八坂神社の御祭神は素戔嗚尊(すさのおのみこと)。日本各地のさまざまな神社で行われている「茅の輪(ちのわ)くぐり」のルーツといわれる民話『蘇民将来』で語り継がれている神さまともいわれています。
『蘇民将来』とは、こんな民話です。
旅の途中で神さまが宿を請うと、金持ちの弟・巨旦将来は嘘をついて断わりましたが、貧しい兄・蘇民将来は家に泊めて精一杯もてなしました。そのことに感謝した神さまは「のちに疫病が流行るが、蘇民将来の子孫であるといい、腰に茅の輪を巻けば救われる」と蘇民将来に伝えます。おかげで弟をはじめとする皆が疫病に倒れるなか、蘇民将来の家族だけは生き残って繁栄しました。
この民話に出てくる蘇民将来を祀っているのが、八坂神社の境内摂社・疫神社(えきじんじゃ)です。八坂神社の西楼門をくぐると、すぐ目の前に境内摂社の疫神社があります。ここで祇園祭の最後を締めくくる「夏越祭」が行われます。神さまをもてなす心の清らかさで疫病の難を逃れた蘇民将来にあやかって、八坂神社に参拝し、疫病退散を祈ってみてはいかがでしょうか。
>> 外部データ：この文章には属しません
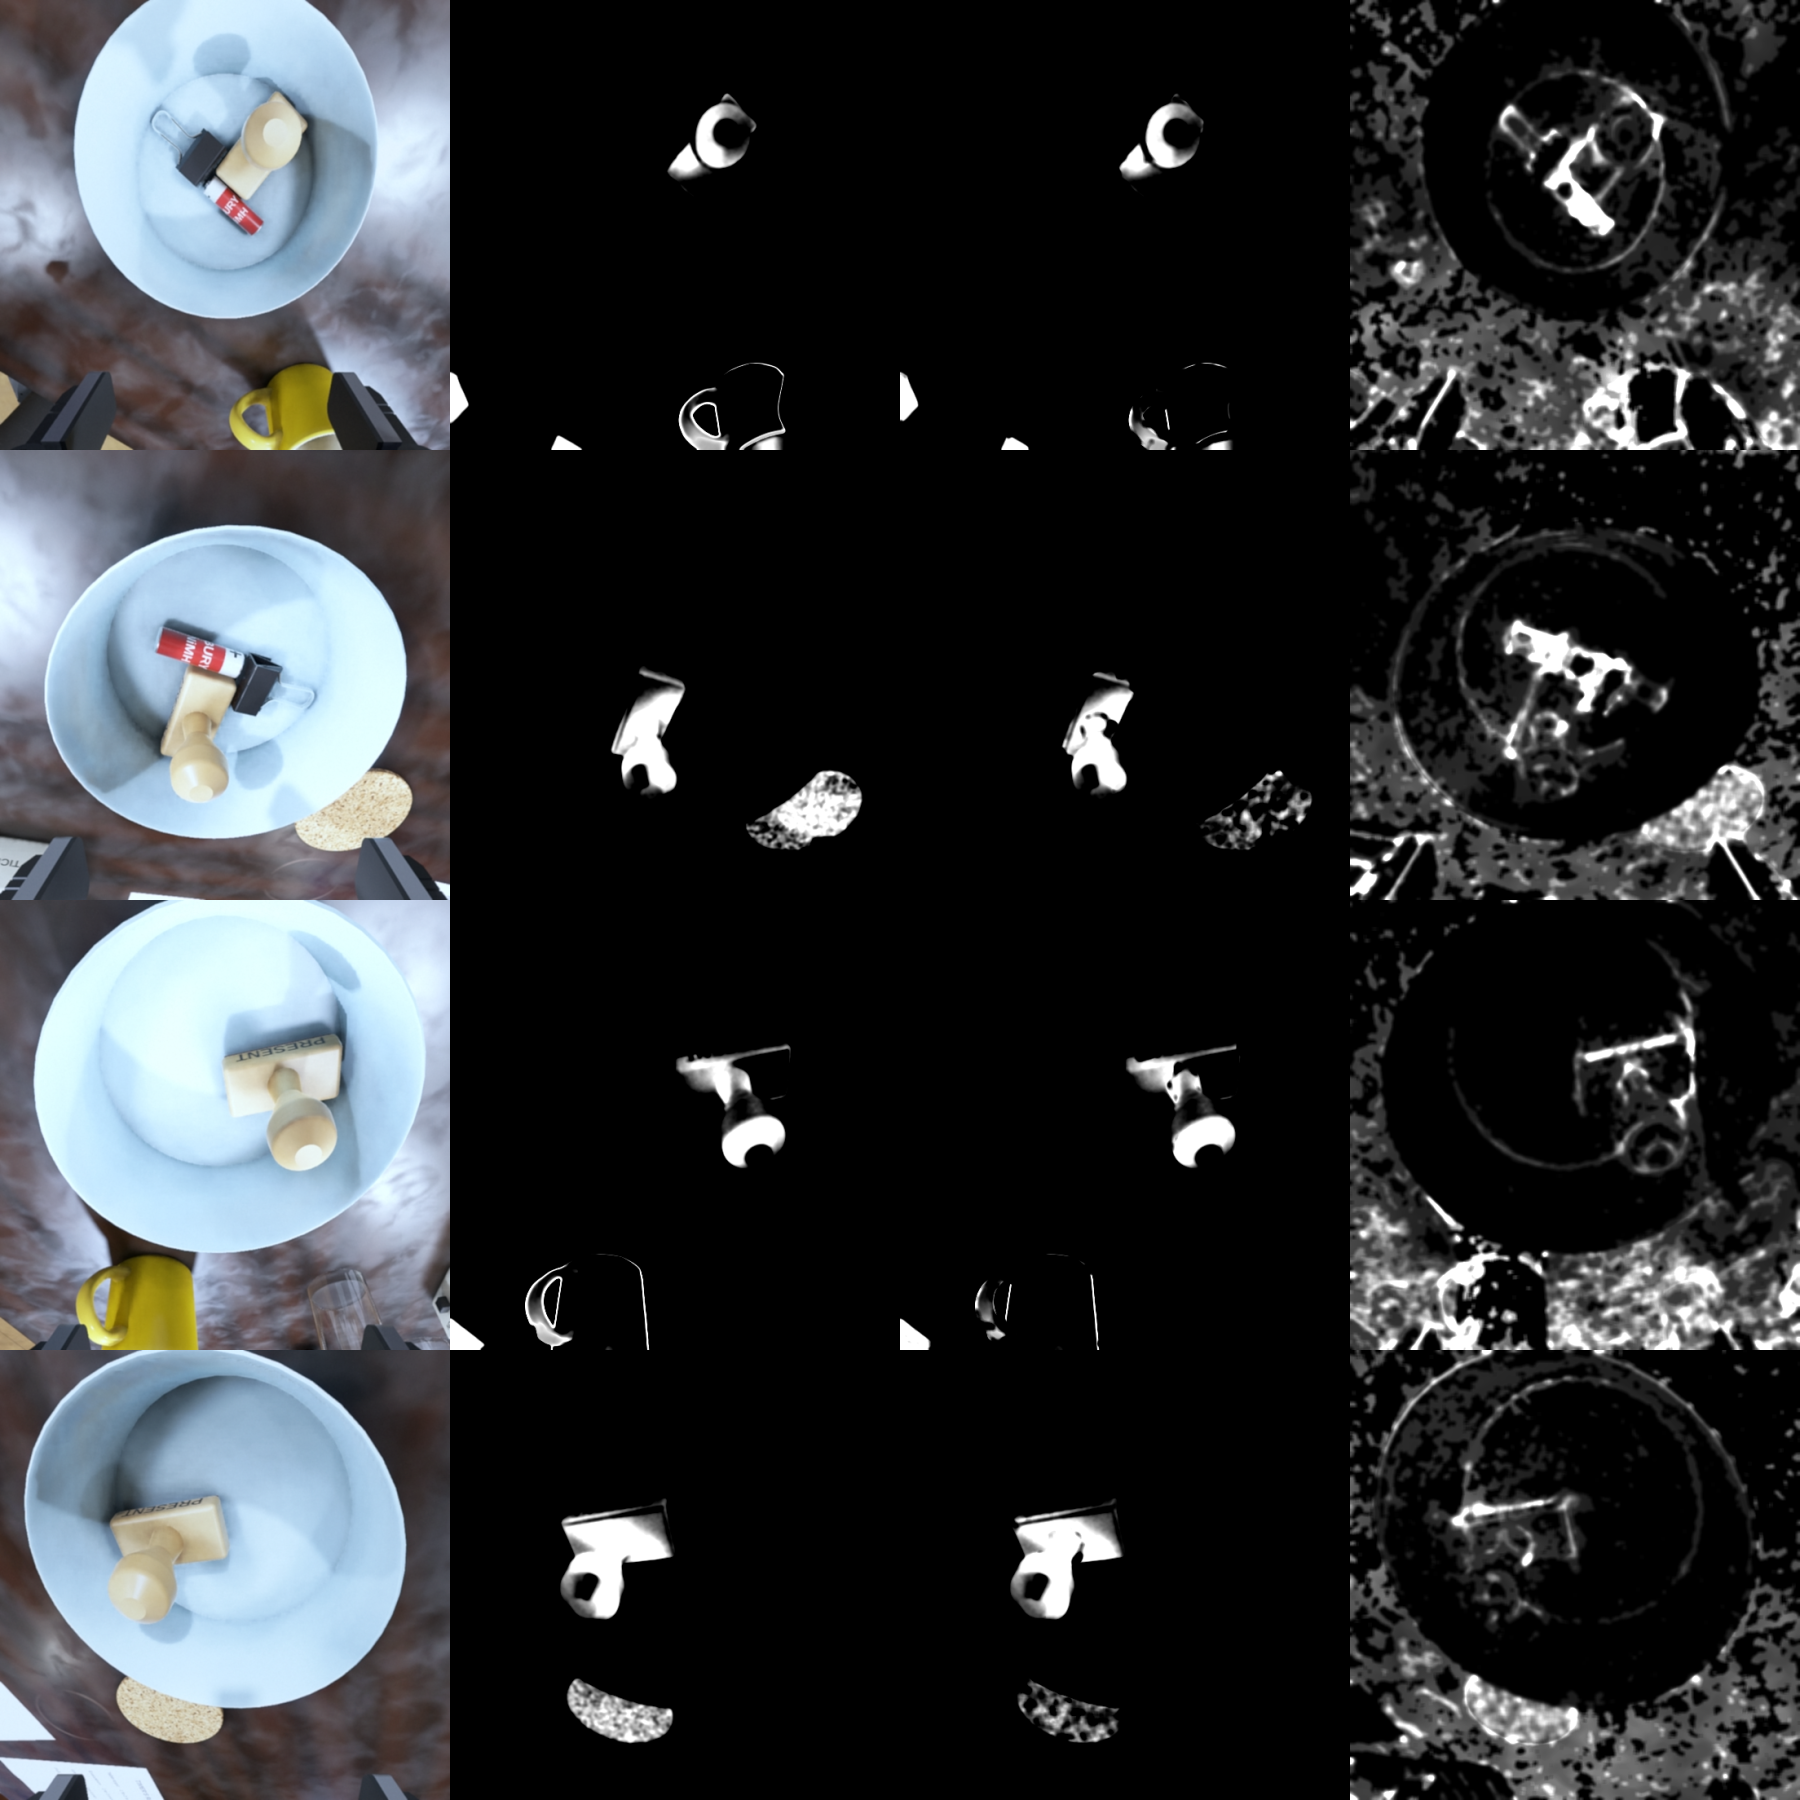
古事記や日本書紀には、崇神(すじん)天皇の時代に疫病が大流行したという話が出てきます。疫病で人々が苦しんでいるときに、崇神天皇の夢にあらわれて自分を祀らせるように告げた神さまが、大物主神(おおものぬしのかみ)です。その神託に従うと病が鎮まり、国も安らかになったといいます。この大物主神を御祭神としているのが、大神神社(おおみわじんじゃ)です。
大神神社には、疫病を鎮めることを祈るお祭りがあります。
ひとつは、境内摂社の狭井神社(さいじんじゃ)とともに開催する鎮花祭(はなしずめのまつり)。春の陽気で出てくる災いや病気を鎮めるためのものです。神前にはユリの根と忍冬(スイカズラ)の薬草などが供えられるほか、医薬品メーカーからも多くの奉納品があり、「薬まつり」とも呼ばれます。
もうひとつは三枝祭(さいくさのまつり)です。こちらは、奈良市内にある摂社・率川(いさかわ)神社の例祭。神酒を盛った酒垂笹ゆりの花で飾って神前にお供えするため、「ゆりまつり」とも呼ばれています。
どちらも、701年(大宝元年)制定の『大宝令』で国家のお祭りとして定められていた、由緒正しい祭典です。
大神神社は、記紀にも登場する日本最古の神社のひとつ。長い歴史を誇る神社で、新しい年の健康と幸福を祈ってみてはいかがでしょうか。